Es liegt aber eben garantiert nicht an der Pandemie, wenn jemand in dieser Zeit den Anschluss verloren hat, sondern an der eigenen Reaktion und am eigenen Umgang damit. Dafür gibt es mehr als genug Beispiele in der deutschen Popkultur, auch in der deutschsprachigen Rockmusik. Anspruch, Inhalt, Qualität und Haltung sind nach wie vor maßgebende Indikatoren. Etliche langjährig tourende Acts haben ihre Reichweite in den letzten Jahren sogar vergrößert. Corona ist nicht Schuld am Karriere-Knick. Garantiert nicht.

Es ist wohl eher die völlig aus der Zeit gefallene Art und Weise von Wirtz, die Entsetzen und Fremdscham auslöst. Weiteres Beispiel gefällig? Die Vorband Ambo, eine junge Rockgruppe mit frischem Sound, die einen gelungenen Support-Auftritt hinlegt, hat er mit seinen Bandkollegen in einer Kneipe in den Niederlanden gesehen.

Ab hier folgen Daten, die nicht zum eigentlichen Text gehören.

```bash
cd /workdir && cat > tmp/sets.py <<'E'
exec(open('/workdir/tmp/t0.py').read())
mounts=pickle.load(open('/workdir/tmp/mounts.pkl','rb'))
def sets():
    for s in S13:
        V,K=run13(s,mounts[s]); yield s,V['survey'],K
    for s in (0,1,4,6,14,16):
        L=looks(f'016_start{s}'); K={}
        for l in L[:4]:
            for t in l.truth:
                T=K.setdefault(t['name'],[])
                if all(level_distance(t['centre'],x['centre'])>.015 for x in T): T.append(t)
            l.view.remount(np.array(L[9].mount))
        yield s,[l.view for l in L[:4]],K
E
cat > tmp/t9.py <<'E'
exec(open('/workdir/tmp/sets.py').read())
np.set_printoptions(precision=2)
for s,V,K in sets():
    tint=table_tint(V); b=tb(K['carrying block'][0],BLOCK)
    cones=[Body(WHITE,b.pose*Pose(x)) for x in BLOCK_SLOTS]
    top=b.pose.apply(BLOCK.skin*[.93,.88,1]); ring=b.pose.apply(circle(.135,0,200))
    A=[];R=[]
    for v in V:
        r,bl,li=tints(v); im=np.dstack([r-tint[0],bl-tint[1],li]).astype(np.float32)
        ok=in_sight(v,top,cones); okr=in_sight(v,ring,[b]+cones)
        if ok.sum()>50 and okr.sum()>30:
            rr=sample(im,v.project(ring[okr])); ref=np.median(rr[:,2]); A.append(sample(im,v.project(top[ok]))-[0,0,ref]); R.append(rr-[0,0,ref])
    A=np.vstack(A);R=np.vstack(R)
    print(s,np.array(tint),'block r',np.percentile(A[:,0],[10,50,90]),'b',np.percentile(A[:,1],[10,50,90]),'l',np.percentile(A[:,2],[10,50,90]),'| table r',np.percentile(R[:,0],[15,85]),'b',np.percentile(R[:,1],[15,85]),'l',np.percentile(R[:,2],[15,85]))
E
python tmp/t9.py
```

Eigentlich eine schöne Gelegenheit, neue Musik kennenzulernen und sich inspirieren zu lassen. Wie kann man diese Ansage also bitteschön auch noch versauen? Naja, aufgefallen seien dem 48-jährigen nicht nur die Songs von Ambo, sondern auch die „geilen Titten“ der Sängerin. Genauso formuliert er es auf der Bühne. Bis der Gitarrist JB Meijers gesagt hätte, „Finger weg von meiner Tochter“. Während vieles an diesem Abend so schwammig und vage formuliert ist, dass es ein paar Tage Arbeit für eine Einordnung bedarf, ist diese Beschreibung so explizit abstoßend, dass sie wohl nicht weiter kommentiert werden muss.

„Platz Eins ist reserviert“ ließ Daniel Wirtz im Titeltrack wissen. Dass dies etwas zu hochgegriffen war wird spätestens klar, als er seine Fans im Modernes fast schon anfleht, am Merch neben der neuen Platte auch ein Shirt zu kaufen, da der Umsatz so als Bundle in die Albumcharts fließen kann, die am Folgetag erscheinen. Beachtlich und verzweifelt für jemanden, der mal gegen Kommerzialisierung im Musikbusiness angetreten ist. „DNA“ steigt einen Tag später auf Platz vier in die Albumcharts ein. Wer solche Aussagen tätigt wie Daniel Wirtz am Donnerstag auf seiner ersten Tour nach Corona, der braucht sich überhaupt nicht zu wundern oder zu beschweren, wenn er ab jetzt völlig zurecht aufs Abstellgleis geschoben wird.